Political war over voting rights heats up
Stacey Abrams, the most effective voting rights voice in the nation, says the Georgia laws exceed some of the worse elements of Jim Crow. | Michael A. McCoy/AP

WASHINGTON—State by state and on Capitol Hill, the war in the U.S. over voting rights versus voter suppression is heating up.

On the side of voting rights: Congressional Democrats, Democratic President Joe Biden, 83% of the public—including 74% of Republicans—according to a recent poll, and a coalition of 190 labor, progressive, civil rights, religious, women’s, gay, green and other groups, who plan to take to the streets and lobby their lawmakers while Congress is in recess during the week of April 5-9.

On the side of voter suppression: Congressional and state Republicans, notably those in deep-red states led by Iowa and Georgia, right-wing ideologues and think tanks, white nativist and racist groups, and, the latest entry, the secretive cabal of the often-criminal corporate class, the American Legislative Exchange Council.
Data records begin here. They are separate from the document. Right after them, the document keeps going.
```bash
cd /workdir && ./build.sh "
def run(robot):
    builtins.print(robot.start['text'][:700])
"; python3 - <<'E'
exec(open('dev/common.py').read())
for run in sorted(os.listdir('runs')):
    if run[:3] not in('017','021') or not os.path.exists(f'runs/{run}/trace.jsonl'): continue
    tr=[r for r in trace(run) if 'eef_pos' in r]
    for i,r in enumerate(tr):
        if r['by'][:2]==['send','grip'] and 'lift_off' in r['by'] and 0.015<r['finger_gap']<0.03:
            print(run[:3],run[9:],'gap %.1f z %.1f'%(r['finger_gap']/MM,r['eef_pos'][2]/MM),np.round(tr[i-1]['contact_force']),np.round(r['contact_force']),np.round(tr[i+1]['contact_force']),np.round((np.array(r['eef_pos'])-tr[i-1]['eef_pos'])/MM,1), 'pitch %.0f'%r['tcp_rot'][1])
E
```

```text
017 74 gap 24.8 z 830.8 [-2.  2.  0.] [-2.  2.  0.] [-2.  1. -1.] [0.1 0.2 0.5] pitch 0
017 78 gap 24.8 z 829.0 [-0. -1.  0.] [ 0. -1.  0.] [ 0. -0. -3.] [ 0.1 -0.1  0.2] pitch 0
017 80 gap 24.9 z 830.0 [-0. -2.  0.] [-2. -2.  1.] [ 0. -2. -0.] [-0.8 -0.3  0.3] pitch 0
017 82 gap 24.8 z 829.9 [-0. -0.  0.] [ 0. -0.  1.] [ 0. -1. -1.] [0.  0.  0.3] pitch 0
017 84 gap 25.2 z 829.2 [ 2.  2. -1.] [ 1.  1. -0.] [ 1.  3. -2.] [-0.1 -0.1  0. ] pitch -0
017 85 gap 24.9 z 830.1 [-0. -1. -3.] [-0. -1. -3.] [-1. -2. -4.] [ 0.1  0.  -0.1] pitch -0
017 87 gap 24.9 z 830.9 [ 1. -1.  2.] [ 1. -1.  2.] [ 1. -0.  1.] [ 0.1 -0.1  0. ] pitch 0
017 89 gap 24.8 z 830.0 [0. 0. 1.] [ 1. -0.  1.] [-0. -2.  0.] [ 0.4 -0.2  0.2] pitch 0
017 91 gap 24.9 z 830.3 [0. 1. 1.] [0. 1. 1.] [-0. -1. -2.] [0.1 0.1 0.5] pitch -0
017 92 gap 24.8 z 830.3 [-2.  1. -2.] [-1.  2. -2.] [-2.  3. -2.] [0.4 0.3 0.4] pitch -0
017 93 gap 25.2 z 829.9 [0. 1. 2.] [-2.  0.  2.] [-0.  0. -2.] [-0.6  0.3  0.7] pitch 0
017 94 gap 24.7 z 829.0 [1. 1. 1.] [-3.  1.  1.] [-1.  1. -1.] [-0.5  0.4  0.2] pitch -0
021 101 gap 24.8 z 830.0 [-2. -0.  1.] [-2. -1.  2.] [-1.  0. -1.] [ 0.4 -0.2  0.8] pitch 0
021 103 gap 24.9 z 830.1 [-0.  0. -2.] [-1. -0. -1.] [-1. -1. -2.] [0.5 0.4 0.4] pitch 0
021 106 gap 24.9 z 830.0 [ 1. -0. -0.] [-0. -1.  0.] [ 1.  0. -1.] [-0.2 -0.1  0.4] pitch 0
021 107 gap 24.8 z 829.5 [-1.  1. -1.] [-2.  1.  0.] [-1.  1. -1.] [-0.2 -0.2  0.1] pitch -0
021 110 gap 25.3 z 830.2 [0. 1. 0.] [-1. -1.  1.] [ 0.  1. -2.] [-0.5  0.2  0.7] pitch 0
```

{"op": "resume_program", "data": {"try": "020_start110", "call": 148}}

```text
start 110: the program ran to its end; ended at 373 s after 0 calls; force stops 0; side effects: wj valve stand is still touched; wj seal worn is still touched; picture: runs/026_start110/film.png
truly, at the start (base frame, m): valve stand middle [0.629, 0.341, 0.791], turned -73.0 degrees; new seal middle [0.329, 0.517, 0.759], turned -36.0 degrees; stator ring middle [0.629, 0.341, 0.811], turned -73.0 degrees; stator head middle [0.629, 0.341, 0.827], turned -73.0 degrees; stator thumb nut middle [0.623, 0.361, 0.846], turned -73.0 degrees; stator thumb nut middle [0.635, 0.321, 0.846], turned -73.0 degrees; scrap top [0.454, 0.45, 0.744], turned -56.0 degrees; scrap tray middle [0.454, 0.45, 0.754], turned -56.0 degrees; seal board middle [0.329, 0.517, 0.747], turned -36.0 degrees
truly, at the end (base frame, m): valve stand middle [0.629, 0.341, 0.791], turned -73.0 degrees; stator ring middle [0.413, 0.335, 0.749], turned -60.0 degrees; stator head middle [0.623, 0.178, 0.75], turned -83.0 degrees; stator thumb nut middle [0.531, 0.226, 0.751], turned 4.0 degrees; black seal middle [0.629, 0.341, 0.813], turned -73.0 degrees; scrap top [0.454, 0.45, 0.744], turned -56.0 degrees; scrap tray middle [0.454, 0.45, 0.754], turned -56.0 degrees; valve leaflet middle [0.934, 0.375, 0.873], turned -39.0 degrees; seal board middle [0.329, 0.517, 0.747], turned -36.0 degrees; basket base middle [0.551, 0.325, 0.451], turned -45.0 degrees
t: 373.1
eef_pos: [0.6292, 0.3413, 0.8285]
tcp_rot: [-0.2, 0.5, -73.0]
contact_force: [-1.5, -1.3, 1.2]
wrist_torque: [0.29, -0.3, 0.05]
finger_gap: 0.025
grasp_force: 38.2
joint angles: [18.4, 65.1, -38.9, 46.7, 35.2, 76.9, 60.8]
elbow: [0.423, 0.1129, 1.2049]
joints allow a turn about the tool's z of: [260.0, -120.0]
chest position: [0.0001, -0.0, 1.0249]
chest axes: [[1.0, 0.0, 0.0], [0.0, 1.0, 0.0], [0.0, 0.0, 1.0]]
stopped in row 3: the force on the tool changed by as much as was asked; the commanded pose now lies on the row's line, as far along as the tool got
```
Its participation makes the class war over voting obvious.

At stake: The future of U.S. democracy and who will rule—the 1%, the white nationalists, the right-wing ideologues and their GOP puppets, or the rest of us?

Right now, the suppressors are marching, state by state, jamming through legislation that virtually takes away the right to vote through a wide range of methods. They’re rigging the system by imposing laws that even exceed the South’s racist Jim Crow laws, Georgia voting rights leader Stacey Abrams, says. So does Biden.

The suppressors’ schemes include but are not limited to making voter registration harder, curbing absentee balloting, banning early voting, eliminating alternatives—such as drop boxes for ballots—to in-person voting, and imposing onerous “voter ID” laws. In Georgia, they even made it a felony to offer food and water to voters, especially voters of color. They are putting control of local election boards in minority areas in the hands of statewide Republican legislators and they are allowing those legislators to override voters and send their own slates of electors to the electoral college.

Backers of voting rights are striking back, through the mass mobilization planned by the Defend American Democracy Coalition. Details are at www.dfadcoalition.org.

They’ll pressure Congress to back comprehensive pro-voter reforms embodied in HR1, the For The People Act, which the Democratic-run House passed earlier this year, and its companion in the 50-50 Senate, S1. Majority Leader Chuck Schumer, D-N.Y., plans to soon bring it to the floor. And there’ll be a separate Senate hearing on a pro-Voting Rights Act measure, HR4, too.

HR1/S1 would modernize, open access, and restore public trust” in elections, Michael Waldman, president of NYU’s Brennan Center for Law and Justice, told the Senate Rules Committee in March.

“The Senate considers S1 at a time of crisis for our democracy. Legislatures are moving to enact curbs on voting, an assault on voting rights that targets people of color. This legislation would stop the new wave of voter suppression, cold. Congress has the power to do so—legally and constitutionally. We urge the Senate to do so,” he said.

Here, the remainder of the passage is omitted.